Many jobs combine elements of different models. Teachers master a subject or skill, before passing it on to others. Police officers might in one way view themselves as “security experts,” but their job involves continual (and often very fraught) human interaction. Realtors are expected to know things about housing markets and home repair, but salesmanship is also a big part of their job. Most people, meanwhile, have demoralizing days in which the paycheck seems like the only real justification for staying at work. Nevertheless, it seems clear that most jobs fit one category better than the others. Workers’ motivations can vary widely, depending on the paradigm they use to understand their job.

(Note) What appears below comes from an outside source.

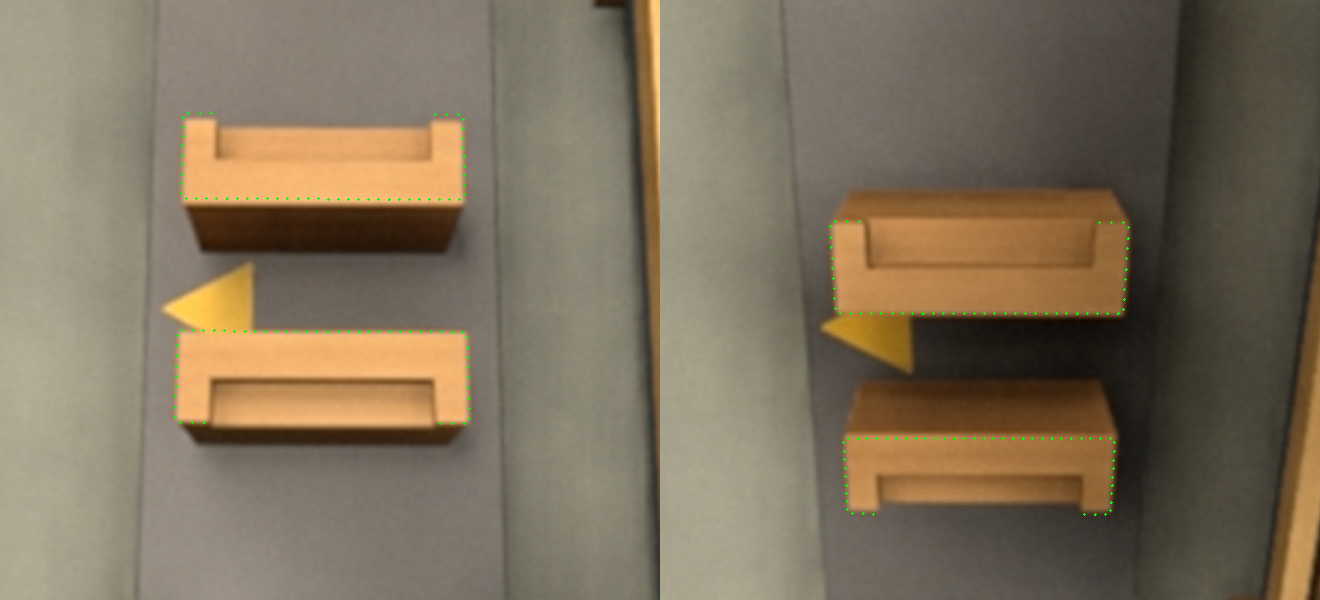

When a person struggles to find steady employment, friends or relatives may advise him to shift his paradigm with respect to work. (For instance, the failed artist or struggling university adjunct may be advised to look for work that offers more financial security, even if the intrinsic rewards are less rich.) All three of the above models might be serviceable and even inspiring to us, if workers are succeeding. Everyone respects the honest breadwinner, the dedicated minister, and the skilled craftsman. These figures may have different relationships to their work, but none is “doing it wrong,” and any one of those figures might live a thriving life if his other activities and relationships put his work in the proper context.

Policy-makers dislike complexity. It is hard to address problems effectively when there are too many variables that need to be factored. This problem has long dogged Big Labor, and a Democratic Party that wishes to secure its support. As our labor force has diversified, it has become ever more difficult to craft labor legislation that genuinely helps working-class families. A tariff or subsidy may help a particular segment of workers, but usually at the cost of raising unemployment, tamping down innovation, or trapping other unhappy workers in soul-destroying jobs. In many ways, the left’s recent return to “socialism” probably reflects widespread frustration over the general failure to find a more moderate approach to labor issues.

In recent years, the political right has picked up the mantle of labor, hoping to solidify support from the disillusioned voters that Trump brought to the polls in 2016. Many Americans are frustrated with our present labor situation, so it is easy to work these concerns into political stump speeches or incendiary television spots. Effective solutions are harder to find. Politicians like Josh Hawley, and pundits like Tucker Carlson, clearly prioritize the breadwinner model of labor in their tirades on the “Great American Middle”, and this makes sense as a political strategy. It also dovetails nicely with conservatives’ rekindled interest in Catholic Social Teaching. Does it really make sense to prioritize the breadwinner model at the present time, though? How well does that model fit our nation’s present needs?

If the Great Resignation has taught us anything, it is this. No one fully understands what is happening in American labor markets. Our economy is still changing rapidly, but that’s not the only variable. Workers are changing too. Both conservatives and liberals are coming to see the defects in the paradigms that dominated their approach to labor across the last 40 years.

In the future, we may hear much less about organized labor, or success sequences. New paradigms emerge, along with new policy ideas. At some point, we may reach a new equilibrium, which perhaps will do a better job of tapping our workforce’s potential, while meeting human needs. This is less likely, however, if we allow politicians to seize control of the process, prioritizing particular interest groups with an eye to winning elections.

Keep crunching those numbers, economists! We won’t keep the socialists at bay forever.